I have damaged my body so much over the years because, the belief that I had the strength of a man, pushed me into stupid situations where I really hurt myself. But it is now, through being around my father, that I can get to the bottom of the reasons why.
This afternoon, as I was walking downstairs, I felt like my adult brother, and like a cowboy. My bother’s energy. Into my head came the words: “I can be the boy you wanted, not the girl you are afraid of”. I see that I am still playing out that belief: helping my father lift heavy things, being energetic and efficient - his idea of what makes a man -; keeping myself physically ‘big’. Not being slim would be dangerous, triggering his lack of boundaries around women.
I have done such a lot of work on this, but having watched Gabor’s video, I realise I need to do more. I need to honour myself more while still caring for him. I want to look after my body, my female body, and stop acting as if I was physically a man. I know part of it is self-protection, but it is a harmful self-protection, and I need to find a better way to achieve it.
I recognise myself in the video about how I care for Dad: I am patient, accommodating, and self-sacrificing; qualities typically associated with women, ironically.
There are obviously many layers to unpeel.

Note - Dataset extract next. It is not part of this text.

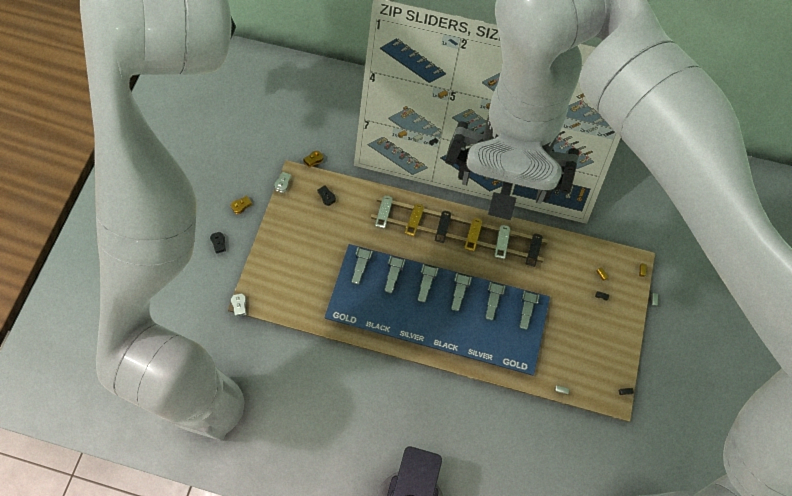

With this ever-emerging information from my subconscious, I am making the necessary changes. I know these current health issues are simply signposts, showing me where energy is still stuck. But part of me wonders if I am creating new problems even as I heal the old.
I guess there is no way of knowing, but if I continue to heal self-sacrificing and self-negating behaviours, the outcome will have been more than worth the effort.
I can so relate to what you say about using your body as a man would. I did the same, and injured myself in the process. I also rejected my femaleness as a teenager and tried to live as a boy.
When I became a mother I learned to love being a woman, and was not expecting how free and delighted I would feel as a post-menopausal woman. Perhaps because I was never traditionally feminine, it's been easy to adjust to my new status. I say this, because many women fear menopause (although you are surely not one of them!), and I like to scatter the seeds of the idea that it can actually be a wonderful time of life.
I went through the menopause when I lived in Egypt, and didn't realise that mood swings, etc, were part of it. It was such a challenge to exist there I didn't even notice them. Luxor was traumatising enough!
But, the literal 'meno-pause' was such a blessing. I could finally say NO!
Like you, I was really happy afterwards. And yes, I hope other women can feel the same way.